Upon hearing that Joe Maggio’s Bitter Feast would be a part of the Austin Film Festival I instantly knew that I had to check it out. I really like cooking shows, especially Gordon Ramsey’s ‘Hells Kitchen’, and I thought it would be a similar experience.  I was wrong.  What I got instead was a movie that is longer than it needs to be and shares its plot points with nearly ever other kidnap thriller made in the last ten years.

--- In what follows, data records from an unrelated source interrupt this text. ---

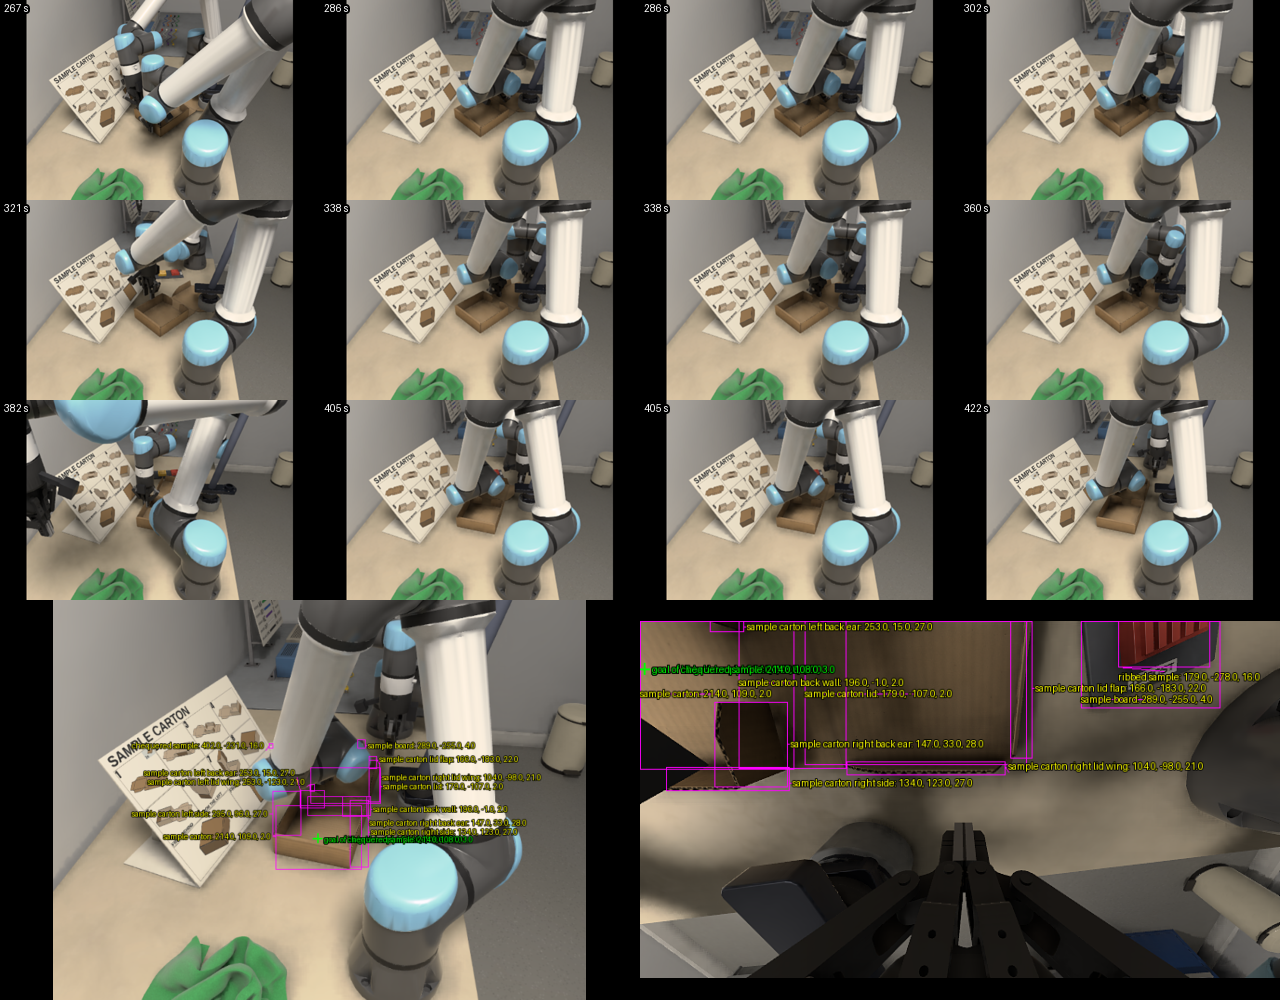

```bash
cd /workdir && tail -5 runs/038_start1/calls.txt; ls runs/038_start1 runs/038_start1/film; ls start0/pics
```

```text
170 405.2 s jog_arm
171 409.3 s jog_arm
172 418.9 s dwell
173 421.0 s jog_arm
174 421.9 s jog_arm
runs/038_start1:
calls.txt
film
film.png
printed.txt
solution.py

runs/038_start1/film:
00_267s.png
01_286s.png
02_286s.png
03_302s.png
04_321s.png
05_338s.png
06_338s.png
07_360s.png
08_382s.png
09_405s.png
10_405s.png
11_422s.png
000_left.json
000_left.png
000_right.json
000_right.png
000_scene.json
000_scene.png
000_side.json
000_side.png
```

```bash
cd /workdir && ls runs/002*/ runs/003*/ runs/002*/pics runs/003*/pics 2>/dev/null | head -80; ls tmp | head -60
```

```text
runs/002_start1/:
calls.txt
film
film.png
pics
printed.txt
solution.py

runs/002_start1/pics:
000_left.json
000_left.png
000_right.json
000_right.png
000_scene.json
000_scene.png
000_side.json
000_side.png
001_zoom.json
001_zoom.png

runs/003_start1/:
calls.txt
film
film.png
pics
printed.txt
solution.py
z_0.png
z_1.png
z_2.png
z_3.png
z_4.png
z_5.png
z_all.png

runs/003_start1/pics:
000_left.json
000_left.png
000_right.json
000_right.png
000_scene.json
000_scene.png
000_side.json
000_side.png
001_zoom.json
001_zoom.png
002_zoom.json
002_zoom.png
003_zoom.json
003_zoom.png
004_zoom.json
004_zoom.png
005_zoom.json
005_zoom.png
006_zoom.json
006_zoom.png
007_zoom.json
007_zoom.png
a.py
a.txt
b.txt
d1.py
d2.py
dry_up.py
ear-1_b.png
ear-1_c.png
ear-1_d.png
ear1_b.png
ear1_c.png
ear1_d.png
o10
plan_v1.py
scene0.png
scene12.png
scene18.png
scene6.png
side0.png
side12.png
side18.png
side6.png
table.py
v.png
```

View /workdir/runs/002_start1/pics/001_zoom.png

Peter Grey is a successful television cook living and working in the heart of New York.  But when a scathing review from snarky restaurant critic JT Franks threatens to ruin his career Grey opts to fight back. Pushed over the edge and convinced this blogger has killed the dream he has worked for all his life, the famous chef hijacks the culprit in a remote cabin where he prepares a classic dish of revenge - served cold.  Maggio's darkly satirical look at the relationship between the critic and the artist is demented and humorous, growing more and more brutal until the shocking final course.

I think this movie would have been better had it been made as a comedy rather than a dark thriller. After the first five minutes you will likely be thinking the same.  Bitter Feast had a lot of potential, but in the end it does not deliver.  It takes an idea that we have all seen and does nothing with it.  I wouldn’t expect you to find this on DVD any time soon, but perhaps as a 2 a.m. snack on the food network.